400 F. Supp. 691

Paul Howe NOE v. John GERLAND et al.

Civ. No. HM75-605.

United States District Court, D. Maryland.

Sept. 25, 1975.

Charles G. Bernstein, Federal Public Defender, and Michael S. Frisch, Asst. Federal Public Defender, Baltimore, Md., for petitioner.

Jervis S. Finney, U. S. Atty., for the District of Maryland, and William MeC. Schildt, Asst. U. S. Atty., Baltimore, Md., for respondents.

HERBERT F. MURRAY, District Judge.

The immediate question before this Court is whether it has jurisdiction over the petition for habeas corpus brought by petitioner, Paul Howe Noe. The Court holds that it lacks jurisdiction and orders the case transferred to the United States District Court for the Northern District of Texas pursuant to 28 U.S.C. § 1406(a).

STATEMENT OF THE CASE

In April, 1973 petitioner pleaded nolo contendere to one count of fraud by wire, 18 U.S.C. § 1343, for an amount less than $5,000, in the Federal District Court in Midland, Texas. On May 7, 1973, petitioner was sentenced under 18 U.S.C. § 4208(a)(2) by the Honorable D. W. Suttle, United States District Judge for the Western District of Texas.
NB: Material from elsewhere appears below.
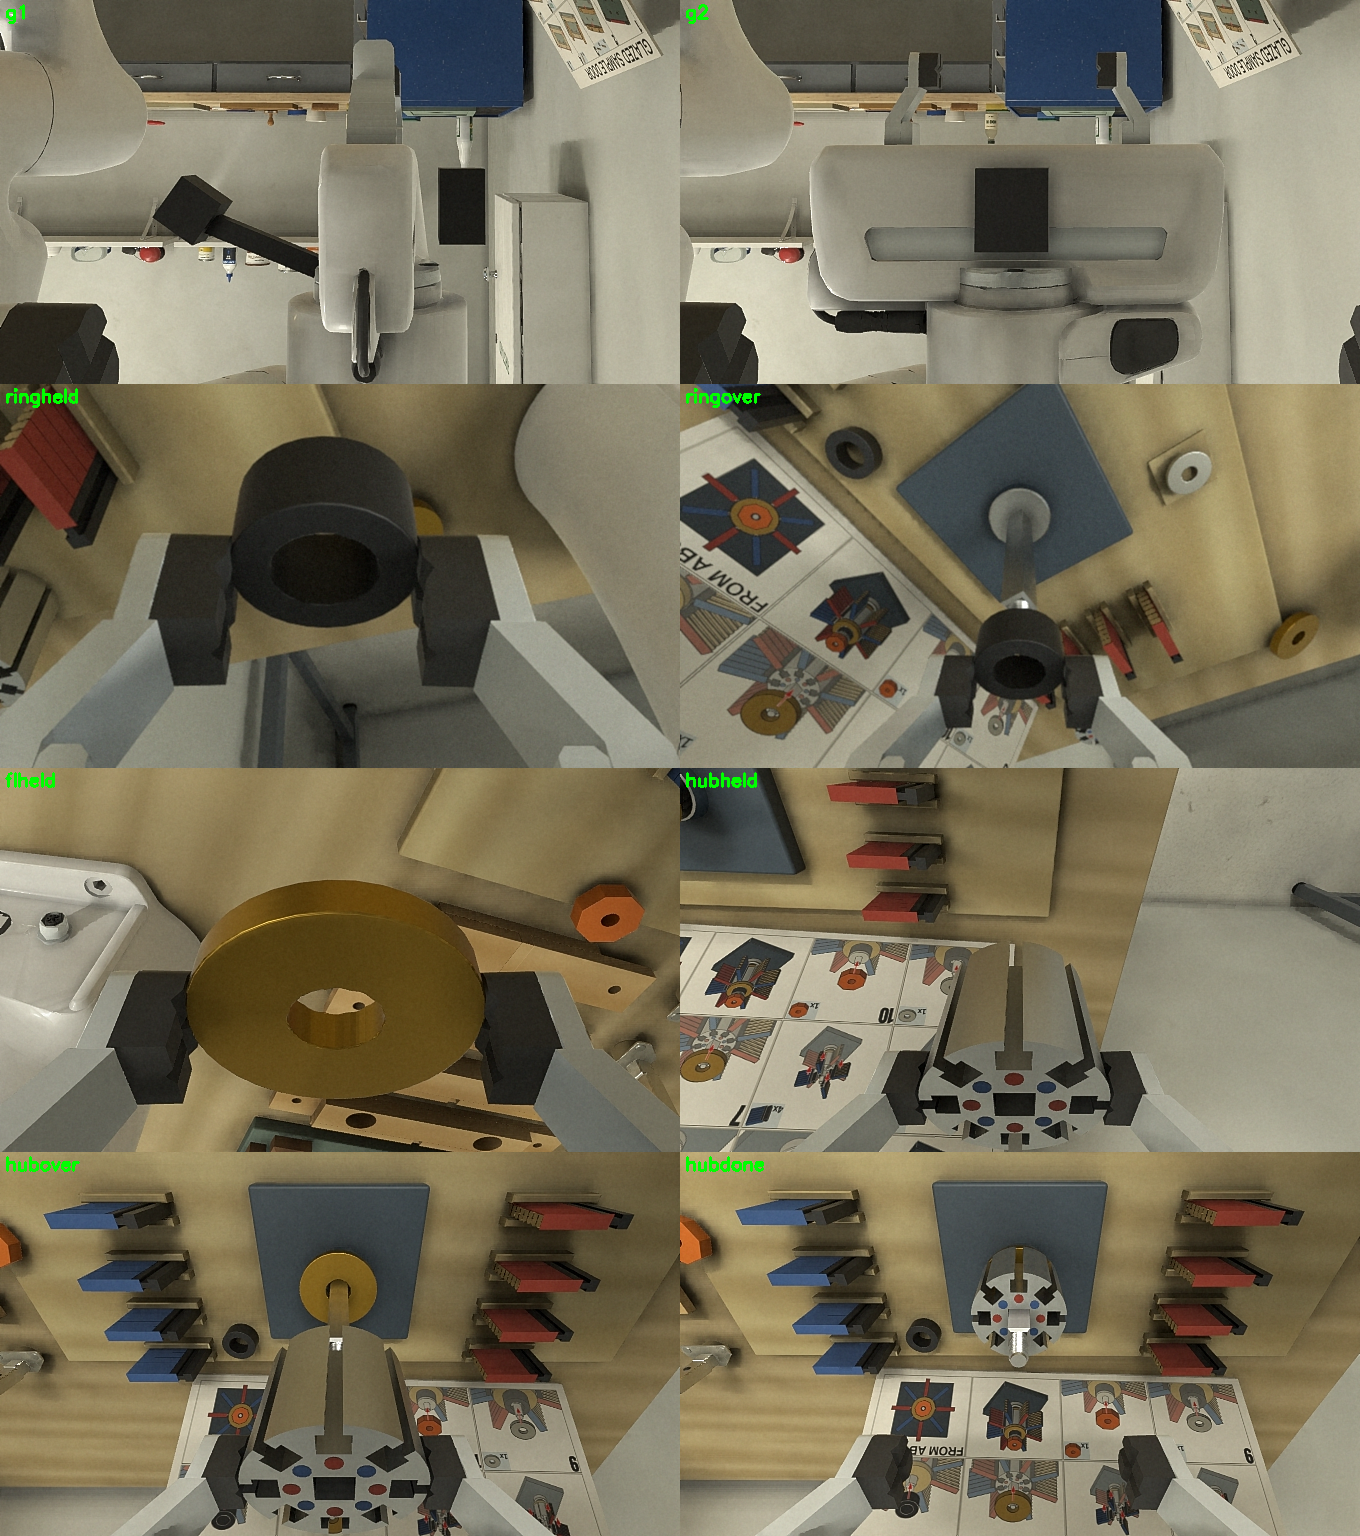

The sentence originally handed down by Judge Suttle was for a term of three *692years but was subsequently reduced by Judge Suttle to two years.

Immediately thereafter, petitioner was transferred to Atlanta, Georgia, by the United States Marshal Service to stand trial before the Honorable Charles A. Moye, Jr., on a fifty-three count indictment of conspiracy, fraud by wire, mail fraud and fraudulent inducement into interstate travel (18 U.S.C. §§ 371, 1343, 1341 and 2314, respectively). Petitioner obtained from the Court a directed verdict of acquittal as to all fifty-two substantive counts, leaving only the one count alleging conspiracy. He was found guilty of conspiracy in violation of 18 U. S.C. § 371 and was sentenced by the Honorable Charles A. Moye, Jr. to a three year regular adult sentence. On May 15, 1975, Judge Moye amended and modified the original sentence to three years under the provisions of Section 4208(a)(2).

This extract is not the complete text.